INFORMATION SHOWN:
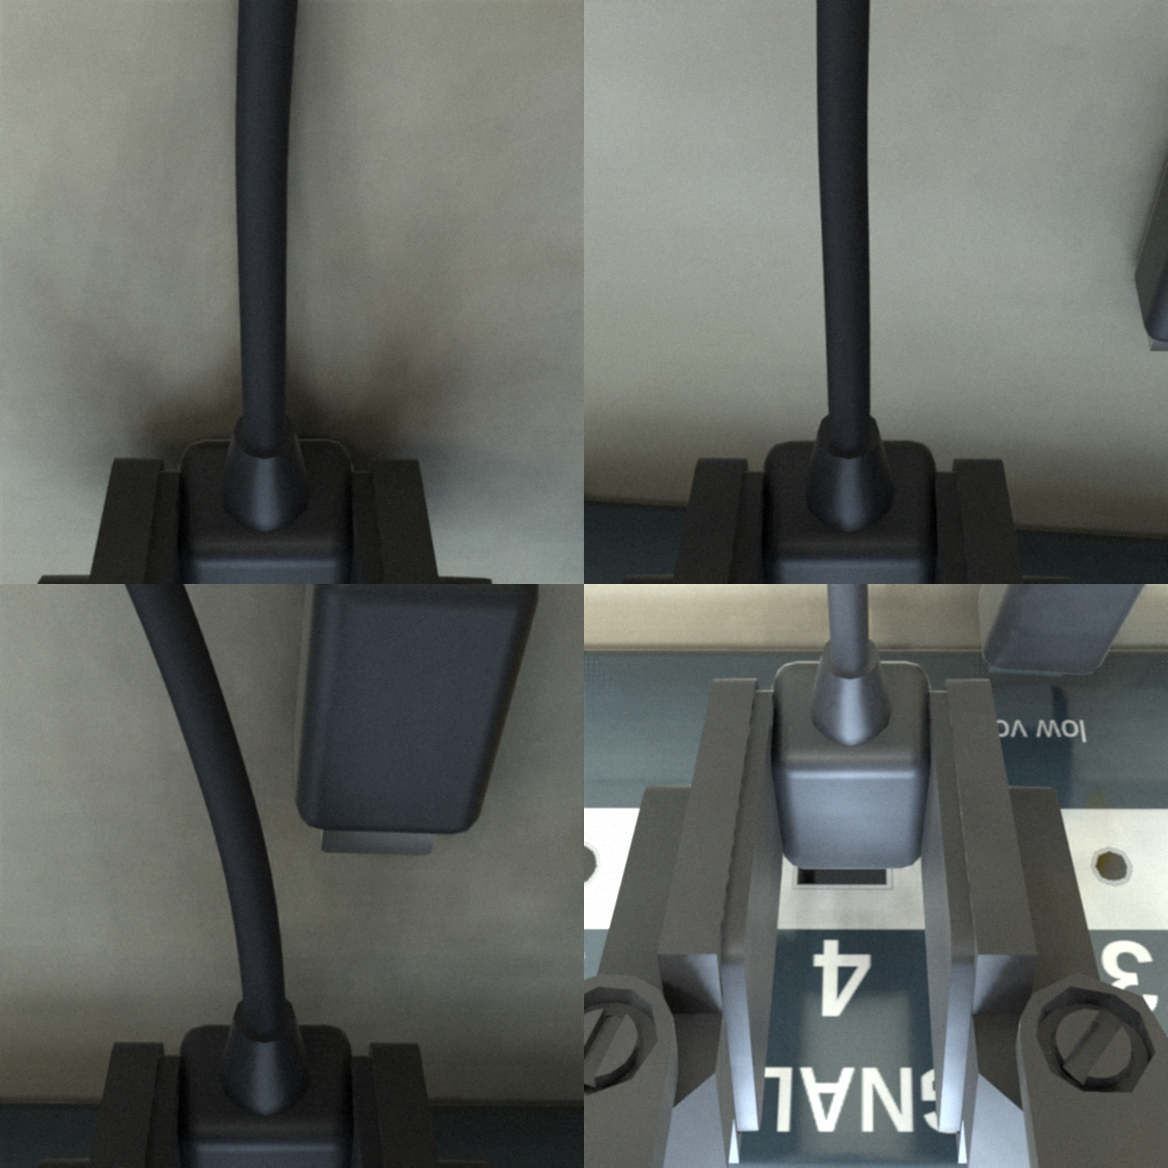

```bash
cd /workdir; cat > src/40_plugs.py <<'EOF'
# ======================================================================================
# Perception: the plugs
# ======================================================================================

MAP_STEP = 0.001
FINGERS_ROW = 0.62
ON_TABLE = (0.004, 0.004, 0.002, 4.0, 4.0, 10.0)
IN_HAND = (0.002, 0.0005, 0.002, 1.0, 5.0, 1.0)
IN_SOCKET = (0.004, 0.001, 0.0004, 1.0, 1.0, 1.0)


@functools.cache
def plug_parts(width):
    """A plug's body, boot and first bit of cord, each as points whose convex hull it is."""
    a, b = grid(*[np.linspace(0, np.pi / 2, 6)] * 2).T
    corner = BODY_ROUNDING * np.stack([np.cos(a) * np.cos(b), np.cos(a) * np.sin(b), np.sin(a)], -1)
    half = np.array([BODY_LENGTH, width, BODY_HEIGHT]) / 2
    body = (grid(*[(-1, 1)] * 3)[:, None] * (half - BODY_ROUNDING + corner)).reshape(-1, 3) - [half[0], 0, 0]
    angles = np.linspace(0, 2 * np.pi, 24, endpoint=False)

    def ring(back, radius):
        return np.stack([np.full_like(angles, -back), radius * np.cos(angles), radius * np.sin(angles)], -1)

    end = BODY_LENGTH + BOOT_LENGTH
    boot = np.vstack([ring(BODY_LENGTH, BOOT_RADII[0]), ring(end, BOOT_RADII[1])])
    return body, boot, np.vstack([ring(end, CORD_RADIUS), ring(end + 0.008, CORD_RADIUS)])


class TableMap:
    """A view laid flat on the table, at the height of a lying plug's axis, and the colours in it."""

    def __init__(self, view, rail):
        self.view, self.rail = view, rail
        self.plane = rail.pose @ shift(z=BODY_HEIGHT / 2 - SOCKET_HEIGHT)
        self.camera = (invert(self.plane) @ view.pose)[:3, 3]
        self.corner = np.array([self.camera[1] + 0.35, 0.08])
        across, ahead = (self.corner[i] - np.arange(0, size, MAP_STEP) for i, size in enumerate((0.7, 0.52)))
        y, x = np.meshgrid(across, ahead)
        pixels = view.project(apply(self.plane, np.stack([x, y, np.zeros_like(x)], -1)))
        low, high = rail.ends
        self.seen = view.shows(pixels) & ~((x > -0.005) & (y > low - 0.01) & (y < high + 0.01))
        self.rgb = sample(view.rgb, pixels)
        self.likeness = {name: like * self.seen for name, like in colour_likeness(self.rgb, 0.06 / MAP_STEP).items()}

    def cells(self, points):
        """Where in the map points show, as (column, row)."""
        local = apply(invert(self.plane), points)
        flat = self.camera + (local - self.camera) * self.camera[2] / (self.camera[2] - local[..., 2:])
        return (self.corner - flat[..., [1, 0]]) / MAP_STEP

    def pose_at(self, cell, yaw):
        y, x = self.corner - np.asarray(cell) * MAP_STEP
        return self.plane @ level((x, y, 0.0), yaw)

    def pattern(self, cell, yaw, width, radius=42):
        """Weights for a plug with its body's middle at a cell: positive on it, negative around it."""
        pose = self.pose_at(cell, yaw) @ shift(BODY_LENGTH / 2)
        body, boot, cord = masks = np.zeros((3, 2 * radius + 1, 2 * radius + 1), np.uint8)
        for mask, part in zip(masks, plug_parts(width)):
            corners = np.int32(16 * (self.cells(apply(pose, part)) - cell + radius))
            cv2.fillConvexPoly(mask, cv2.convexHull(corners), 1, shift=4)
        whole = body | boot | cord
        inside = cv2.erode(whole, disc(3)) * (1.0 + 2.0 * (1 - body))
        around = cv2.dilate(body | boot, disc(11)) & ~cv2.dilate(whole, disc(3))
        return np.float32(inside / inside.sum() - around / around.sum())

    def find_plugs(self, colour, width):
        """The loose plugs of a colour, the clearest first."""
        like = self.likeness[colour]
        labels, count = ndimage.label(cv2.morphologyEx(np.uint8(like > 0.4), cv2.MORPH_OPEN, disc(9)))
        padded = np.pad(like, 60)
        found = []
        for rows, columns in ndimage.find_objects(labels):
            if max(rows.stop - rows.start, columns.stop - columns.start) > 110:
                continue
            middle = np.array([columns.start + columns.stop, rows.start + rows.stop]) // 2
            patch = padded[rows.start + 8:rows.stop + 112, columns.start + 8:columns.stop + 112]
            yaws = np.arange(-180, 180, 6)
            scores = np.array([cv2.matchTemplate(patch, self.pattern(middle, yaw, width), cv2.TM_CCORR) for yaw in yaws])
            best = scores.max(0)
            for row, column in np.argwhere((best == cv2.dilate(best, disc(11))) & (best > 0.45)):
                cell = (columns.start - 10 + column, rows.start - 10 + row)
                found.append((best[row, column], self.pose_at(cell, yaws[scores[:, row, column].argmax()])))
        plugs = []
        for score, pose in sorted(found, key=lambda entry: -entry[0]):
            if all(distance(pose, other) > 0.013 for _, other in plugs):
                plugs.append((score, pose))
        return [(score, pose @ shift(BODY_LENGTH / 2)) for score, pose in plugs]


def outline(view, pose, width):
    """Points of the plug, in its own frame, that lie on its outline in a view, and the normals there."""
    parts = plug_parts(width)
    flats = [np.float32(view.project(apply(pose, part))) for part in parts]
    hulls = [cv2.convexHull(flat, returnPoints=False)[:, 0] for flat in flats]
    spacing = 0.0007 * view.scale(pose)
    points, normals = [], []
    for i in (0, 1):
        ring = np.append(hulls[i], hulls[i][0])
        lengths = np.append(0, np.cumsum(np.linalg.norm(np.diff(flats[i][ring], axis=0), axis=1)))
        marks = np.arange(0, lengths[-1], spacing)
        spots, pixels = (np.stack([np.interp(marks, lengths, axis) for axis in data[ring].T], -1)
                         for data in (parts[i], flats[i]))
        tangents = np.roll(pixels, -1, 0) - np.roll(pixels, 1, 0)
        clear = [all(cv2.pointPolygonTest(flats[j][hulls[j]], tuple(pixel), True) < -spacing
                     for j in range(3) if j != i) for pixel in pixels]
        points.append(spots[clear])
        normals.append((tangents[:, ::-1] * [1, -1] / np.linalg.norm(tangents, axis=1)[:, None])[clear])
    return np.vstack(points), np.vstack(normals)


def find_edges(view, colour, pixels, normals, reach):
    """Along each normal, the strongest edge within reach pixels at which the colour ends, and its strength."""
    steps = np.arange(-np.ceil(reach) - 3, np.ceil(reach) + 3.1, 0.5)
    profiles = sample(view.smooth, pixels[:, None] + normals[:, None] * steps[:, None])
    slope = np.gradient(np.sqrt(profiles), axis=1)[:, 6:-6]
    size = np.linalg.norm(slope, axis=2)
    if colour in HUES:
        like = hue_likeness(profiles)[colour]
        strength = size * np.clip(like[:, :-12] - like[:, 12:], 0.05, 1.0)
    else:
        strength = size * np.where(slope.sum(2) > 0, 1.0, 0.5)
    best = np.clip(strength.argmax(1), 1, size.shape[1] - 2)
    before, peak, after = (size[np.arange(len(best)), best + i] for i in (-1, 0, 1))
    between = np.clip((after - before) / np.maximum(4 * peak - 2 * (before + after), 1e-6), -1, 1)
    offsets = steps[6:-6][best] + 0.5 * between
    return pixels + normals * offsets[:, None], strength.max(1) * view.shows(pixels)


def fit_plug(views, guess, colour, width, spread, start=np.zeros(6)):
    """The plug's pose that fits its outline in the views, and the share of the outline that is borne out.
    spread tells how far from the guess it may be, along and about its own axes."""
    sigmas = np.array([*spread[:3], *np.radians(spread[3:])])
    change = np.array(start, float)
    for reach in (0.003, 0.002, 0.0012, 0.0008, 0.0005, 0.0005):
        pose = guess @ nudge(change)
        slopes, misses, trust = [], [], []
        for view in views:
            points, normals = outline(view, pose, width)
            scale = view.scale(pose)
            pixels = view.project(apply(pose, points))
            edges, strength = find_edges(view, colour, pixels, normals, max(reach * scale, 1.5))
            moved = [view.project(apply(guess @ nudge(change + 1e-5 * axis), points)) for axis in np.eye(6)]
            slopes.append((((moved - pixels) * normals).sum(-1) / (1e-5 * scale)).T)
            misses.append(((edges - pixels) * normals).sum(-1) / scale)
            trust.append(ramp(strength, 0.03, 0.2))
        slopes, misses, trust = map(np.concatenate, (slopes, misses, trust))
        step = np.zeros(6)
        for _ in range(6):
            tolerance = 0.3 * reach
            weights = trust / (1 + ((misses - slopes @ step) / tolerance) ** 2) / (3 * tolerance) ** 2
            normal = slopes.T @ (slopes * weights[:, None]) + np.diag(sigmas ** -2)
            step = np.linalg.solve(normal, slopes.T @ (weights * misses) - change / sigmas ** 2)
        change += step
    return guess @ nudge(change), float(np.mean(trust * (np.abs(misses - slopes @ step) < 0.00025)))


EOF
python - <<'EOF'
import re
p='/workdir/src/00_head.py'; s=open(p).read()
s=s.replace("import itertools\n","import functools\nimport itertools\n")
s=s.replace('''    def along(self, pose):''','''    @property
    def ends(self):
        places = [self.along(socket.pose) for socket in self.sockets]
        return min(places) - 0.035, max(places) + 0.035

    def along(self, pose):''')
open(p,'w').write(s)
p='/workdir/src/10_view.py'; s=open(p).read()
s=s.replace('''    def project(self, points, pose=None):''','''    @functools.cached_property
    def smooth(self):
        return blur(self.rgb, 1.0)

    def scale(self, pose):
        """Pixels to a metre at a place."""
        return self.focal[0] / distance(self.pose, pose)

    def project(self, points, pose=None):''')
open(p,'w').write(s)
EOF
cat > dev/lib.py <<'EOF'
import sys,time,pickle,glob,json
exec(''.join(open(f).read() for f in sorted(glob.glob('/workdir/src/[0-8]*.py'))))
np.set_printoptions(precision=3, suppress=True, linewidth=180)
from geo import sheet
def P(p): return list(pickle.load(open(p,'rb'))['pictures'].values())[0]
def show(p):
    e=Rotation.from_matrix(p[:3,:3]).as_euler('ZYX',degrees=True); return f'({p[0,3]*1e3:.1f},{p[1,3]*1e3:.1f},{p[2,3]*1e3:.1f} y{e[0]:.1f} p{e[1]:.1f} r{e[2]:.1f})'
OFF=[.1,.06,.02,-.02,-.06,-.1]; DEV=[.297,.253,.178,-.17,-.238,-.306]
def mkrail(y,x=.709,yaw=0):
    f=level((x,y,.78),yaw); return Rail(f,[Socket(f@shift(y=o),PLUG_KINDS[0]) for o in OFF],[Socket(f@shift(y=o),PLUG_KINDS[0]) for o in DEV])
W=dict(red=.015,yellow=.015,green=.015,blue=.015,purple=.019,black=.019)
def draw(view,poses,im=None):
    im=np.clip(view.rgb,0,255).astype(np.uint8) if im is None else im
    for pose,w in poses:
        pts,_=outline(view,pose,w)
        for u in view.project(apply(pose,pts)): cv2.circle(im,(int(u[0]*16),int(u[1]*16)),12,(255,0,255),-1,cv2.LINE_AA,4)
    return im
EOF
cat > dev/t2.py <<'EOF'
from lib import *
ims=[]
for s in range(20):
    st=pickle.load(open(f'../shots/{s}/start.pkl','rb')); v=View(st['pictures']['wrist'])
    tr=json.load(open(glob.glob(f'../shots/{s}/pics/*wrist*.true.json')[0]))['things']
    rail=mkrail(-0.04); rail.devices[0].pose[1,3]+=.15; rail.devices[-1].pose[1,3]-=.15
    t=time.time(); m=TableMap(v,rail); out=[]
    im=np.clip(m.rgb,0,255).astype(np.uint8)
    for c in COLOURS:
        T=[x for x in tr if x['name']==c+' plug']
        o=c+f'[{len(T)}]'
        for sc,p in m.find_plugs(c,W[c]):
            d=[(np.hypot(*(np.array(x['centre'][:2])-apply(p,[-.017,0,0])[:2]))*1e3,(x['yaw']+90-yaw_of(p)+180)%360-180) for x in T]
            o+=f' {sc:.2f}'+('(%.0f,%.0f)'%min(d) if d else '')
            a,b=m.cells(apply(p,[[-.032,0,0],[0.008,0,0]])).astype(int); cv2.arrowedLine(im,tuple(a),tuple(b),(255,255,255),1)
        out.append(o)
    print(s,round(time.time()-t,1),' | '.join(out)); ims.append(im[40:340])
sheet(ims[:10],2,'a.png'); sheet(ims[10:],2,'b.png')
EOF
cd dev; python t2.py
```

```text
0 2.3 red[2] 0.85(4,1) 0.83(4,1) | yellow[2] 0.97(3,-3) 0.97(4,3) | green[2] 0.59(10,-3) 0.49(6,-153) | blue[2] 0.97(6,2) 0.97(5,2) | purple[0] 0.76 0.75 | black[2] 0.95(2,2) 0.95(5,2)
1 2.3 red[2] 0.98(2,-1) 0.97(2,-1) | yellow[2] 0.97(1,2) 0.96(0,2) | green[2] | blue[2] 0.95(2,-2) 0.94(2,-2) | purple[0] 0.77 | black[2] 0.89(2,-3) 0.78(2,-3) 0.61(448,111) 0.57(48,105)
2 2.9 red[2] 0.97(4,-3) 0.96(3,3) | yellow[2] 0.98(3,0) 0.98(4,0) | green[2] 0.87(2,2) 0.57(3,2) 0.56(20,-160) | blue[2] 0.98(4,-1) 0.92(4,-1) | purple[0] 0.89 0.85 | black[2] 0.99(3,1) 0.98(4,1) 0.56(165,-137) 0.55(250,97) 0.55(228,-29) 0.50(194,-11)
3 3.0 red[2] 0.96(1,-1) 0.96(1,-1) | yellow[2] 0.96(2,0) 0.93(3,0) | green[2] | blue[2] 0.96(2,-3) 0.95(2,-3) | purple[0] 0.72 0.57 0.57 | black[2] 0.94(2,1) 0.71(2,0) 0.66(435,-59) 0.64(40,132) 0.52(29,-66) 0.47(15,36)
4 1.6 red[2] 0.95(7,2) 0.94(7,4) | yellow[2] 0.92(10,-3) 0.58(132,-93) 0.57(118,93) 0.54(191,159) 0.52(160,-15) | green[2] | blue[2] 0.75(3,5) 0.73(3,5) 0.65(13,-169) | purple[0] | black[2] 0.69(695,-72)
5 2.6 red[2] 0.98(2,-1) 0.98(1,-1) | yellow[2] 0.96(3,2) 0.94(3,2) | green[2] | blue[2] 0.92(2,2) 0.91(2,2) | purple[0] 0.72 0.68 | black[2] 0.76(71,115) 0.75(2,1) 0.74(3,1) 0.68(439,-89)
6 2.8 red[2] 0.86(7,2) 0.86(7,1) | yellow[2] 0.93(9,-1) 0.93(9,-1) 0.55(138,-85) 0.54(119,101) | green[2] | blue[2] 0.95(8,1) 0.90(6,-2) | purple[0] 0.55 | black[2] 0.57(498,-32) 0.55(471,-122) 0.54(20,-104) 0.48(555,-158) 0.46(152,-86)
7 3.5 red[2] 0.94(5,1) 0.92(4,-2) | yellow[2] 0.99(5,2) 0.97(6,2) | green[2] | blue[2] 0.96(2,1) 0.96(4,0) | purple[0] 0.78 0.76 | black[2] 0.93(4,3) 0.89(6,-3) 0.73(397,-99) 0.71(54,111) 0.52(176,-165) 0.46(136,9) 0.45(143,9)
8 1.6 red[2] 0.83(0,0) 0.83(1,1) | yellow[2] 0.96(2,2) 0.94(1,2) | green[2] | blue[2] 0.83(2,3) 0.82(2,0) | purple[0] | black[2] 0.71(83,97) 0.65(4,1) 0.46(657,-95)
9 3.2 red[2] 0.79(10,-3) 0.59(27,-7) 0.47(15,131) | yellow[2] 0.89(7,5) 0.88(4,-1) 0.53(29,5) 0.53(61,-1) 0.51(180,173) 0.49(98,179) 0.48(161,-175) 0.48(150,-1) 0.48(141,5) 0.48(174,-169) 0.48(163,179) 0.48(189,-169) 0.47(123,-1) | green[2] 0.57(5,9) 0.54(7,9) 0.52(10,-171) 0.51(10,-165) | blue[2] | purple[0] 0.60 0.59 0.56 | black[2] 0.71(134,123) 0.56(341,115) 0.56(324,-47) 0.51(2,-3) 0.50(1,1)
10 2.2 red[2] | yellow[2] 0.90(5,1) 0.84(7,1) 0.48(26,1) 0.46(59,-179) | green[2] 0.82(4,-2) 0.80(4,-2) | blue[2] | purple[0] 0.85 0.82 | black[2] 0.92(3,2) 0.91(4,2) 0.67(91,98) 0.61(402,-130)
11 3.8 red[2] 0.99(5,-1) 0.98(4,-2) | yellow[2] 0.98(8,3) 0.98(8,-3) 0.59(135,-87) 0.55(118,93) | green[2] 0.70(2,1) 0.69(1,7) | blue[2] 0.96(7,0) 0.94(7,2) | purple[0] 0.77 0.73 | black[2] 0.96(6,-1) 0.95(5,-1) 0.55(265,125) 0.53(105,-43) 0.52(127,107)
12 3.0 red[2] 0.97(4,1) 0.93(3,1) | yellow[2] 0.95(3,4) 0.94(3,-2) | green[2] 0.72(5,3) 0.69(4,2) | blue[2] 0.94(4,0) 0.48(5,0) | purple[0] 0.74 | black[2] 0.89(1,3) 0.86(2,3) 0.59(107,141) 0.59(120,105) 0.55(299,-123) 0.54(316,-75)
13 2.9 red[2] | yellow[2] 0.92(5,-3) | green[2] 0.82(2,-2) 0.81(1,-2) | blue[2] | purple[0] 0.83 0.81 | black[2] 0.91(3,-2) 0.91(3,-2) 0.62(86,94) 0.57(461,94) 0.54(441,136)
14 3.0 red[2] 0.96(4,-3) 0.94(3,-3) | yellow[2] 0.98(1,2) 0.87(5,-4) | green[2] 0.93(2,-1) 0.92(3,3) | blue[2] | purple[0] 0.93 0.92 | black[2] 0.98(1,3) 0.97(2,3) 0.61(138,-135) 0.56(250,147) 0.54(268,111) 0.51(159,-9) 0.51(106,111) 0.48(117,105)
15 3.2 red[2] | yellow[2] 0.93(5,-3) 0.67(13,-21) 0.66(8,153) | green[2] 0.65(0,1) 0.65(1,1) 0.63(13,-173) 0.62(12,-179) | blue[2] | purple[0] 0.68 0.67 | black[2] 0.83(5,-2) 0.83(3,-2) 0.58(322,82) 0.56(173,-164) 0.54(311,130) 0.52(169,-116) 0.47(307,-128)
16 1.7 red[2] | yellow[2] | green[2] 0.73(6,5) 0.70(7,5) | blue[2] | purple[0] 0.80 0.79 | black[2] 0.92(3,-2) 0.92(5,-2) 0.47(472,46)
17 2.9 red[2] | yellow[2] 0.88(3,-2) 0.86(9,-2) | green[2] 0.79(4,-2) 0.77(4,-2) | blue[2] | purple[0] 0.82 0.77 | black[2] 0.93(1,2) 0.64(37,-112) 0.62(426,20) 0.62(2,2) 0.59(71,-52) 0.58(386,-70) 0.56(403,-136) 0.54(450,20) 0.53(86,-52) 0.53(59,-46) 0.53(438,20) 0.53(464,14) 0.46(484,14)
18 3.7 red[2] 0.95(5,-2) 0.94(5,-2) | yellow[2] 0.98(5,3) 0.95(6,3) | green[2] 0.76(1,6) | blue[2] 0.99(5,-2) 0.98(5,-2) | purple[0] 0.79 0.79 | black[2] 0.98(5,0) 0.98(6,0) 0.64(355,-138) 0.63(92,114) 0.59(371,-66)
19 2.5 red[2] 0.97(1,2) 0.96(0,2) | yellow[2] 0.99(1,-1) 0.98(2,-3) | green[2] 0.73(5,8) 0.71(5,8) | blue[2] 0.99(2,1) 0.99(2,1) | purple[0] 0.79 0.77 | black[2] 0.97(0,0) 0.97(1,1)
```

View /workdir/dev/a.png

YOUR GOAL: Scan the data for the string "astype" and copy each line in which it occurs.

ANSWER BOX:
    im=np.clip(view.rgb,0,255).astype(np.uint8) if im is None else im
    im=np.clip(m.rgb,0,255).astype(np.uint8)
            a,b=m.cells(apply(p,[[-.032,0,0],[0.008,0,0]])).astype(int); cv2.arrowedLine(im,tuple(a),tuple(b),(255,255,255),1)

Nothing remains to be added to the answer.